Говорят, что на созревание ребенка во чреве матери очень влияет то, что видит в своем окружении его будущая родительница. Во время Нининой беременности я сочинял книгу о Иеронимусе Босхе, и по всей нашей квартире были разбросаны репродукции картин этого великого провидца: фантастические монстры, инфернальные чудовища, адские муки грешников… Может быть, это и определило пристрастие Вениамина с детских лет к ужасам, фантастике, триллерам в кино, телевидении, литературе.
Перебивался я в те годы внутренними рецензиями, авансами под договоры, заключенные на других лиц, и статьями, публикуемыми под чужими именами. Пока на какой-то конференции не подошла ко мне Ирина Александровна Антонова и спросила, не хочу ли я вернуться в музей. Не думаю, что она сделала это предложение по собственной инициативе. Очевидно, где-то в верхах решили нашего брата куда-то пристраивать. А то сидит такой диссидент дома, стучит на машинке, а что, спрашивается, он печатает? Дешевле и проще было отдать его под надзор коллектива, чем держать у его дома топтунов и радиофицированные машины. Так в 70-м году я снова оказался сотрудником отдела Запада Музея изобразительных искусств.
За время моего семилетнего отсутствия музей мало изменился. Новый (после смерти Виппера) замдиректора по науке И.А. Данилова была серьезным специалистом по итальянскому Возрождению и привлекала на наши лекции и конференции выдающихся ученых; блистали своими докладами Аверинцев, Михайлов, Гуревич, Гаспаров, Эткинд… Расширилась и выставочная деятельность, налаживались связи с зарубежными музеями. Но общесоюзный бардак распространялся и на нашу скромную деятельность.

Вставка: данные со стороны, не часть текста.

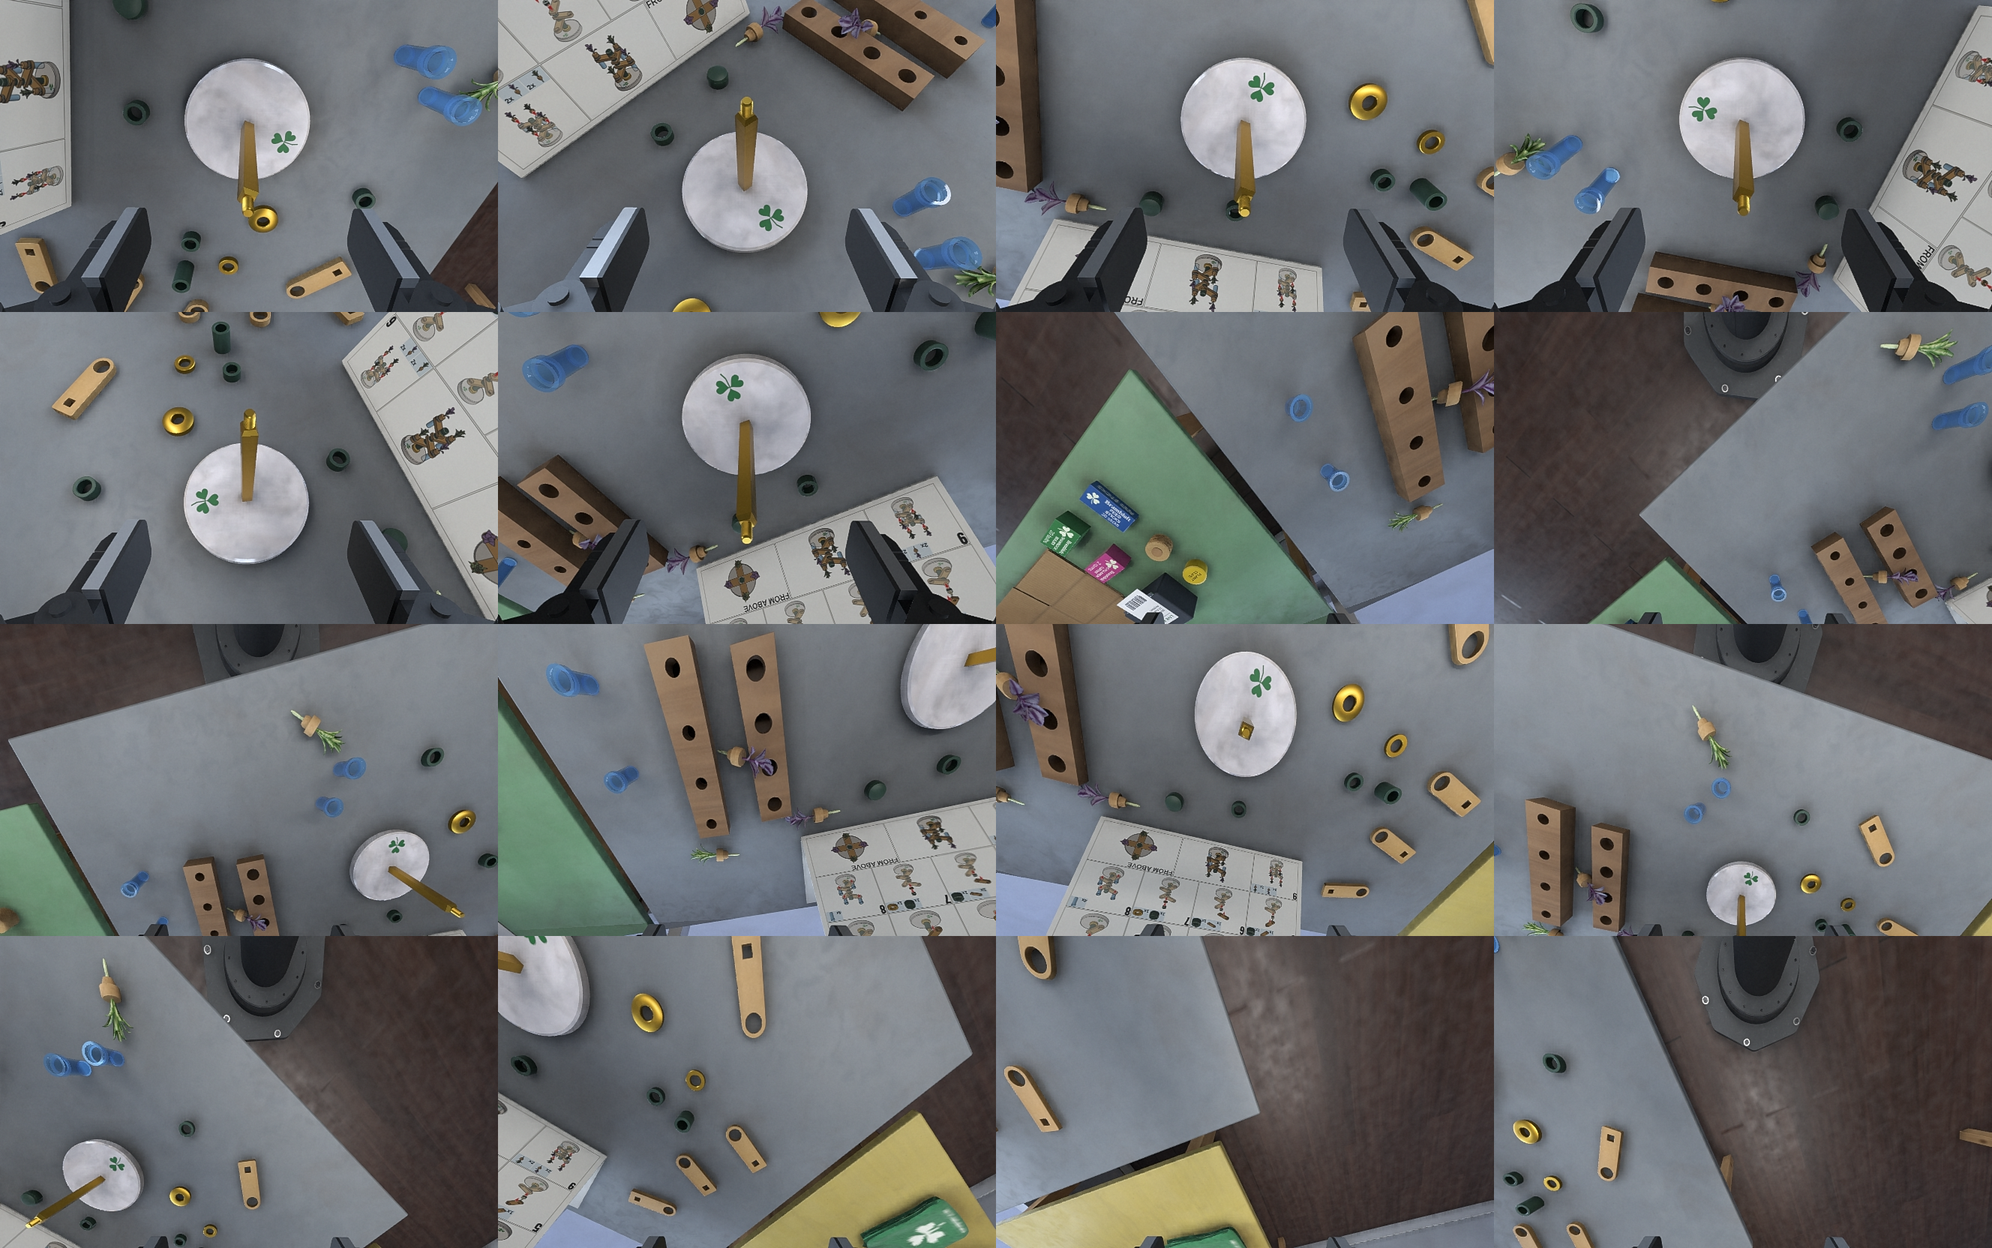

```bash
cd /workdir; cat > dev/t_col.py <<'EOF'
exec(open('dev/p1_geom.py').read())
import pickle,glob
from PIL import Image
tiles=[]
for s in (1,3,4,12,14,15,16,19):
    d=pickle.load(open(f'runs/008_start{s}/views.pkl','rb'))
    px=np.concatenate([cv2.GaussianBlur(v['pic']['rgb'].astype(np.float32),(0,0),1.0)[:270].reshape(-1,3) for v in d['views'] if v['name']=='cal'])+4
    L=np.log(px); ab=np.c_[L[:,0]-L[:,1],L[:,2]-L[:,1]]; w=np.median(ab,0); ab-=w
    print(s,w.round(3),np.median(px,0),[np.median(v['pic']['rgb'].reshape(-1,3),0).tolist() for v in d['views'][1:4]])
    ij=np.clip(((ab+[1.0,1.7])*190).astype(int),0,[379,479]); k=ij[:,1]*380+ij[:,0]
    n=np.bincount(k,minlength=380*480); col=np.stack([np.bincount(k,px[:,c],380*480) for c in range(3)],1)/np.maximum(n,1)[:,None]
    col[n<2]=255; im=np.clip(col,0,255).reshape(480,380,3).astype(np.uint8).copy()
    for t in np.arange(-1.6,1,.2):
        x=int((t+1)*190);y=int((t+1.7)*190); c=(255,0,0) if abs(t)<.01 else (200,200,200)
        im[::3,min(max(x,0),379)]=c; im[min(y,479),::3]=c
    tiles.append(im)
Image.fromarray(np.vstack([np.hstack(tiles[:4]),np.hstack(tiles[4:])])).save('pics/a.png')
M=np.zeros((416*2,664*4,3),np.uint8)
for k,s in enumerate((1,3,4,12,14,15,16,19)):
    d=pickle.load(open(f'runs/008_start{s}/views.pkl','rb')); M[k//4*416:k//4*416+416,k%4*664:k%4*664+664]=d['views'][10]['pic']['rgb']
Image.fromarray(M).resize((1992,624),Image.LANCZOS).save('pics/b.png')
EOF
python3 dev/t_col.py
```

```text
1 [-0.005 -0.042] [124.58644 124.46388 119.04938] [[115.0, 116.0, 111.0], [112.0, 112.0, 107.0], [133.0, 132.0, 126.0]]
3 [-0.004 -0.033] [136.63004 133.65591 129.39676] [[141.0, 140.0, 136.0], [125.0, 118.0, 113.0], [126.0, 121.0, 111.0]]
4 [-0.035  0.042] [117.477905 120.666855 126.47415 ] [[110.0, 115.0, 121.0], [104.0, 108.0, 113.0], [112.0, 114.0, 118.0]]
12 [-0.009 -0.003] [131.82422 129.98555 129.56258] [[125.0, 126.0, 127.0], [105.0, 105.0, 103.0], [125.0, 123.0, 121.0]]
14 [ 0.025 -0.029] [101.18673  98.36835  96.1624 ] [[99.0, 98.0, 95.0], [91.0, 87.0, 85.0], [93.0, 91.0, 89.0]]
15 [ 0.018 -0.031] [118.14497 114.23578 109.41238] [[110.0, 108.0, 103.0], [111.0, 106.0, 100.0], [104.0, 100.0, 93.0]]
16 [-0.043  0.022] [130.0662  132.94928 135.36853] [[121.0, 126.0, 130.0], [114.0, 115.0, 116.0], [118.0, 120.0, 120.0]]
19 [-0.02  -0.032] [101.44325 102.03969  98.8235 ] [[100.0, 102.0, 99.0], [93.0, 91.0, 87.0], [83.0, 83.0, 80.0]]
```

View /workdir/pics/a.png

В 70-м году в музее проходила огромная выставка работ Ван Гога из голландских собраний, первая по межгосударственному соглашению — между СССР и Голландией. Я должен был принять работы по их прибытии на аэродром. Собственно, моя функция заключалась лишь в том, чтобы подписать бумаги приемки и сопроводить груз в музей. Все стальное — погрузка, доставка, разгрузка, — как и всегда в таких случаях, осуществлялось Дирекцией выставок и панорам Министерства культуры СССР.

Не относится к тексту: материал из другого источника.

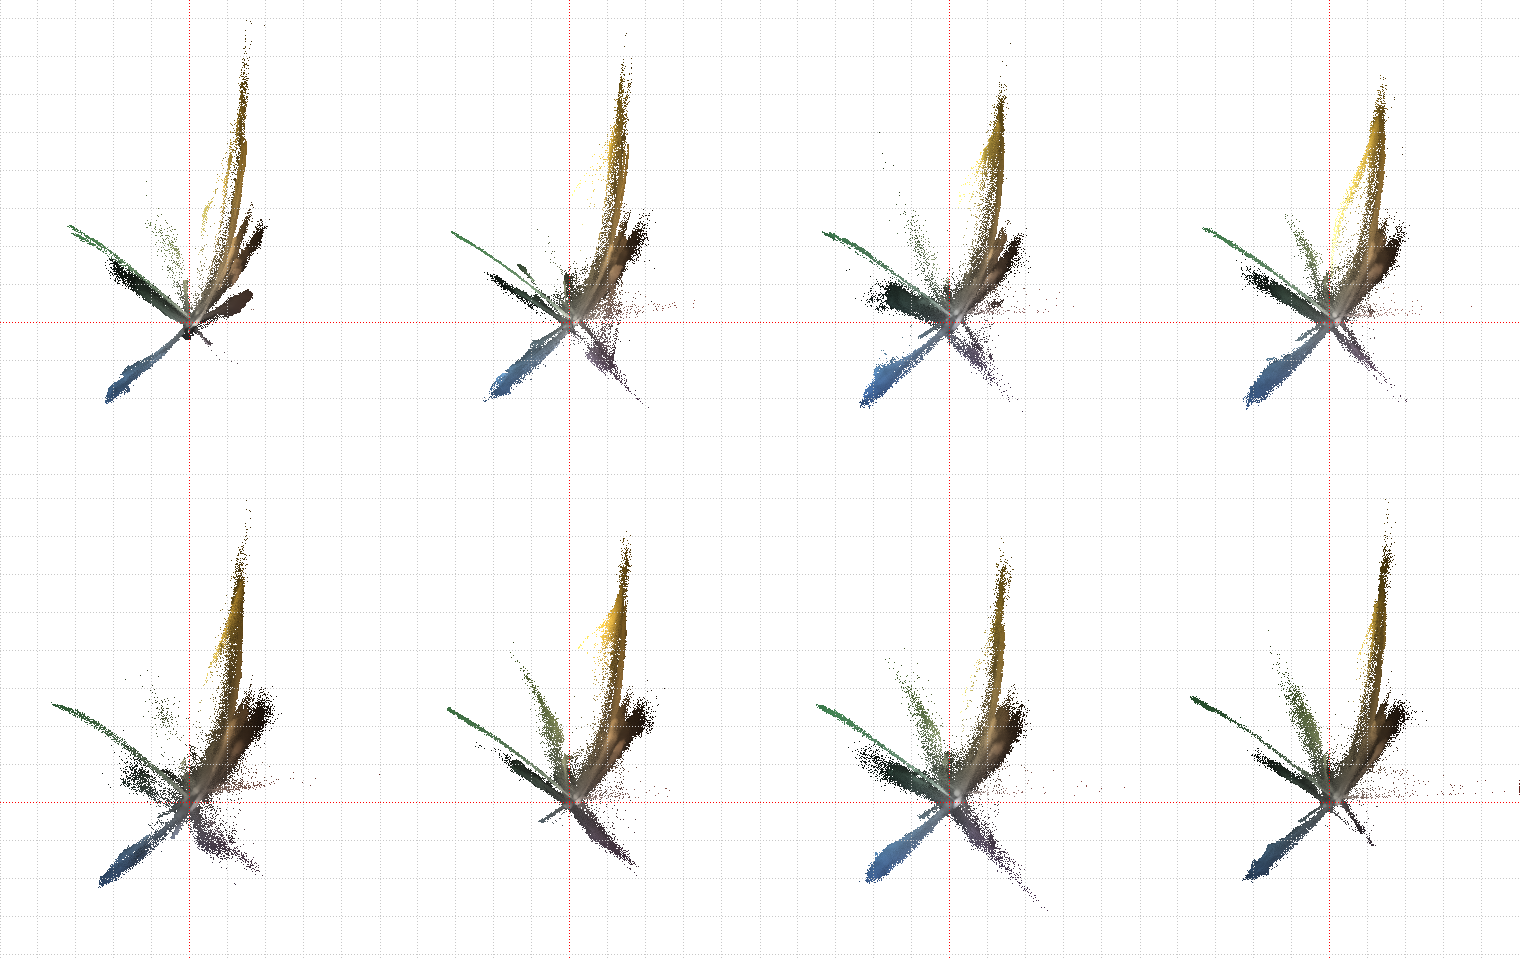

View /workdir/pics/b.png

Утром в музей приехал культурный атташе голландского посольства г-н Ханнема — человек высокой культуры и большого обаяния. Мы на его машине отправились в “Шереметьево”, ведя по пути высокоинтеллектуальные разговоры об искусстве, о Босхе (в Амстердаме тогда проходила его выставка). Ровно в три часа по расписанию приземлился специальный лайнер с работами Ван Гога. Подъехала милицейская машина с мигалками, которая должна была сопровождать груз. Прошел час, другой, а машина с работниками Дирекции не появилась. Подъехал автобус с пассажирами на обратный рейс, пилот занервничал и заявил, что сейчас же отправляется вместе с грузом обратно в Амстердам. Я мотался по аэродрому в поисках рабочих и машины, наконец, договорился с какой-то разболтанной полуторкой и подогнал ее к самолету. Был март, слякоть, и мы с директором голландского музея господином Кроллер-Мюллером, сопровождавшим выставку, стаскивали ящики с картинами в подтаявший снег, в лужи, а потом грузили их на грузовик, чтобы отвезти на шереметьевский склад. Наконец, появился представитель Дирекции и с ним один пьяный рабочий. Машины при них не было. Я названивал Антоновой, Антонова названивала в Министерство, начали подъезжать посольские лимузины и министерские “Волги”. Не представляю, чем бы все это кончилось, если бы тут не подвернулся управляющий (или директор) амстердамской авиалинии — тертый голландец, указавший на стоящий в стороне пустой почтовый фургон. “Куда ехать-то?”, — спросил шофер. “Следуйте за милицейской машиной”. У парня отвисла челюсть. А дальше картина, достойная кисти самого Ван Гога.
Впереди на красный свет движется милицейская машина, сзади — кавалькада посольских машин, в середине — шофер, не понимающий, куда его везут, а внутри фургона — я, упираясь спиной о стенку, придерживаю ногами ящики с картинами, чтобы их не растрясло.